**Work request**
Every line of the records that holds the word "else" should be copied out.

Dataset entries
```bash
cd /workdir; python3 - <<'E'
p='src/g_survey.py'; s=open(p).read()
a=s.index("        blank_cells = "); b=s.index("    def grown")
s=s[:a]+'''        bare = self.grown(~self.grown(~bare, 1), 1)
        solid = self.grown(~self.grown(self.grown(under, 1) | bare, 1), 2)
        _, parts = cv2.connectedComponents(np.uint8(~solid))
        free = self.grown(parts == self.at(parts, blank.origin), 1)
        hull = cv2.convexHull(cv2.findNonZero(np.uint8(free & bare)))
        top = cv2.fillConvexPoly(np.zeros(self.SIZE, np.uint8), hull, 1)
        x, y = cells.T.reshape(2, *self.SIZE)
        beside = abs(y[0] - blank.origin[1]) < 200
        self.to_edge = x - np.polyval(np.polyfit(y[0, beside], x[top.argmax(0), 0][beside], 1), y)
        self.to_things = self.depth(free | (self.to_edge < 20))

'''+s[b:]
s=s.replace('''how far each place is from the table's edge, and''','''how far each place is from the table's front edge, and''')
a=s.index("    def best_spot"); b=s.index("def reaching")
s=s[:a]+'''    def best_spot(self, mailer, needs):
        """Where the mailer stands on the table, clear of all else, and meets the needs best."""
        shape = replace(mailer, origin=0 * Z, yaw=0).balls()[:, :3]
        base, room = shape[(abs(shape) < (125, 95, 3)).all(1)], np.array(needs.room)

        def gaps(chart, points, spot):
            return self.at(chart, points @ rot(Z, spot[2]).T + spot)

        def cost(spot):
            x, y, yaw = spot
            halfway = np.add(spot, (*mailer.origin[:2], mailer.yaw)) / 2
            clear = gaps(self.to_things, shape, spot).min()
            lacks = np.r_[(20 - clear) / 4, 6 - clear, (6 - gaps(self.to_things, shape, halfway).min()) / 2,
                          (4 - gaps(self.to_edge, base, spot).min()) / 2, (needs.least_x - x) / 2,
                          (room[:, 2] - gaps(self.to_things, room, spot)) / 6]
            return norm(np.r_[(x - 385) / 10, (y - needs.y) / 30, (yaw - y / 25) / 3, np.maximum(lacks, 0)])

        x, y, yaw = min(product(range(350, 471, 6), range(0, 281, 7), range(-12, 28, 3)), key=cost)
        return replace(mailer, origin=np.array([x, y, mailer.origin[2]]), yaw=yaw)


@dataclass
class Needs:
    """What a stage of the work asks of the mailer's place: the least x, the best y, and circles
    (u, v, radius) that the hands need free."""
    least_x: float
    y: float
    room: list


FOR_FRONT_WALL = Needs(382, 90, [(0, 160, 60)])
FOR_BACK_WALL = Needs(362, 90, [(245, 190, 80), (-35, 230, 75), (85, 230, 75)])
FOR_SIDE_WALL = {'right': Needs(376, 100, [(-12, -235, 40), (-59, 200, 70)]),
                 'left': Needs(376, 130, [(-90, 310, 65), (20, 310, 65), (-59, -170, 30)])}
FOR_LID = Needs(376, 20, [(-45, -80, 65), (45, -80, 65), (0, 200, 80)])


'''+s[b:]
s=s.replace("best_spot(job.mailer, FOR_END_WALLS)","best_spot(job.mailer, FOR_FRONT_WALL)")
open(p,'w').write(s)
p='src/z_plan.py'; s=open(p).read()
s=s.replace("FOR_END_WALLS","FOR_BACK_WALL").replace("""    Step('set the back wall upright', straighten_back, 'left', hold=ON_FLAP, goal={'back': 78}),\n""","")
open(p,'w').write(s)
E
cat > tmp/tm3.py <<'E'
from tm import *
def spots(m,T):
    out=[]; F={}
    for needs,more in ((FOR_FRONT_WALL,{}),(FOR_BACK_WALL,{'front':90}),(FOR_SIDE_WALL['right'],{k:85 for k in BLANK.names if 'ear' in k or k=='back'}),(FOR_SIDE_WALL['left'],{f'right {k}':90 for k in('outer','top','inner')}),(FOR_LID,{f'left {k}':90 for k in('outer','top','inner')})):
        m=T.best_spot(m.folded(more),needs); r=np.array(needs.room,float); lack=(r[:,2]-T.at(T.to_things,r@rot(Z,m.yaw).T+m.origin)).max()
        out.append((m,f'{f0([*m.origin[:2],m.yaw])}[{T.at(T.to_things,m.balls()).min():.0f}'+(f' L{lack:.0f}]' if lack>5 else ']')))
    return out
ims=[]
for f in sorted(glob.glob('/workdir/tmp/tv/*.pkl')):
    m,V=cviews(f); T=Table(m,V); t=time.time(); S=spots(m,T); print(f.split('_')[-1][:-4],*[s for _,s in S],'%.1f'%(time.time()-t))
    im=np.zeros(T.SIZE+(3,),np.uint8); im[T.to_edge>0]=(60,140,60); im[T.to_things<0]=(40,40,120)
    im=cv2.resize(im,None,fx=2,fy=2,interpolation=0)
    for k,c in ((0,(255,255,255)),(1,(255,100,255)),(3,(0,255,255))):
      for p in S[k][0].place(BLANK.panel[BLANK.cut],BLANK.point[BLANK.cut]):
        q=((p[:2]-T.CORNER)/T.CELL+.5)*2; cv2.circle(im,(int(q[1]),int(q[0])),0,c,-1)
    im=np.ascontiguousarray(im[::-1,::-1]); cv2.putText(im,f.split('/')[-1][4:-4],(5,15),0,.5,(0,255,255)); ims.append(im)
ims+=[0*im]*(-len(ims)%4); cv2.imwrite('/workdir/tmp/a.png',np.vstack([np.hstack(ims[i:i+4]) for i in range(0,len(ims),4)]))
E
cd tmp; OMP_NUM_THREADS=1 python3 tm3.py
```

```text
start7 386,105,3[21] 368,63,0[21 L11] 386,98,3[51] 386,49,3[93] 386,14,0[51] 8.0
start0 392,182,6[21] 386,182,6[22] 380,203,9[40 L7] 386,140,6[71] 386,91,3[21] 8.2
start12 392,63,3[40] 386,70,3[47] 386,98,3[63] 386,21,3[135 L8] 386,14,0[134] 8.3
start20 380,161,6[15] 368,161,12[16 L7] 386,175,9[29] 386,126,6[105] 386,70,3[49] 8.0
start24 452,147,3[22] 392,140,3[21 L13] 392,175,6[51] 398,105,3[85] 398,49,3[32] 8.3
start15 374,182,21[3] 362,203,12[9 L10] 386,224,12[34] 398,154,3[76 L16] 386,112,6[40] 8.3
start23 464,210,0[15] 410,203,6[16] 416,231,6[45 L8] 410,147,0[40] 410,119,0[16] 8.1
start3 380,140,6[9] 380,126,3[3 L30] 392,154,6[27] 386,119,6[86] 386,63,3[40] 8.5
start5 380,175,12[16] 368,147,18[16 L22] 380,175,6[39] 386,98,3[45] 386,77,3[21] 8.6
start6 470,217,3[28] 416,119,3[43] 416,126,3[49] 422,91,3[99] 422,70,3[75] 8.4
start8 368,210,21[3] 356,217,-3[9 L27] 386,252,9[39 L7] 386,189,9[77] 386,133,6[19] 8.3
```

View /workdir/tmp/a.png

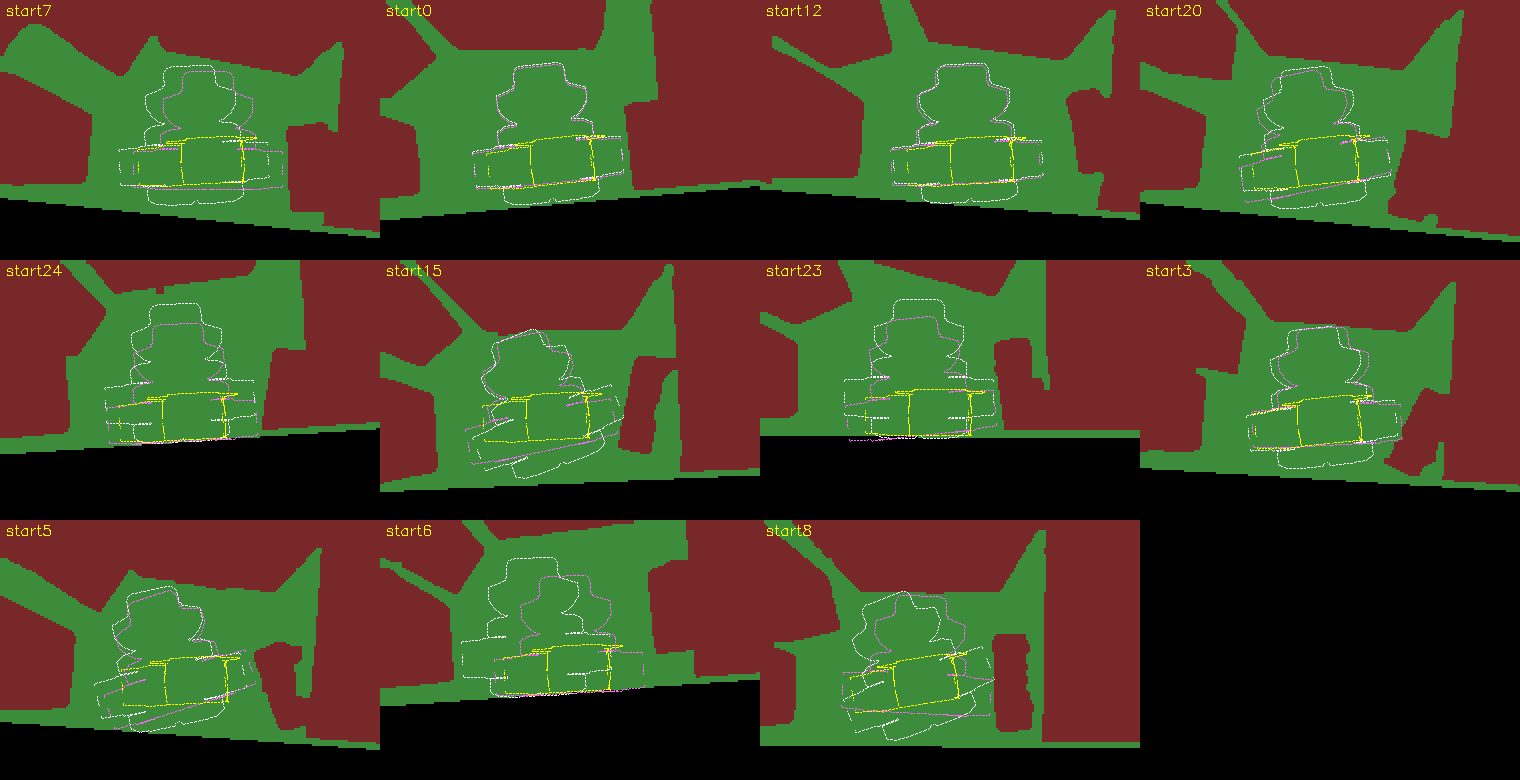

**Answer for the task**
        """Where the mailer stands on the table, clear of all else, and meets the needs best."""
        out.append((m,f'{f0([*m.origin[:2],m.yaw])}[{T.at(T.to_things,m.balls()).min():.0f}'+(f' L{lack:.0f}]' if lack>5 else ']')))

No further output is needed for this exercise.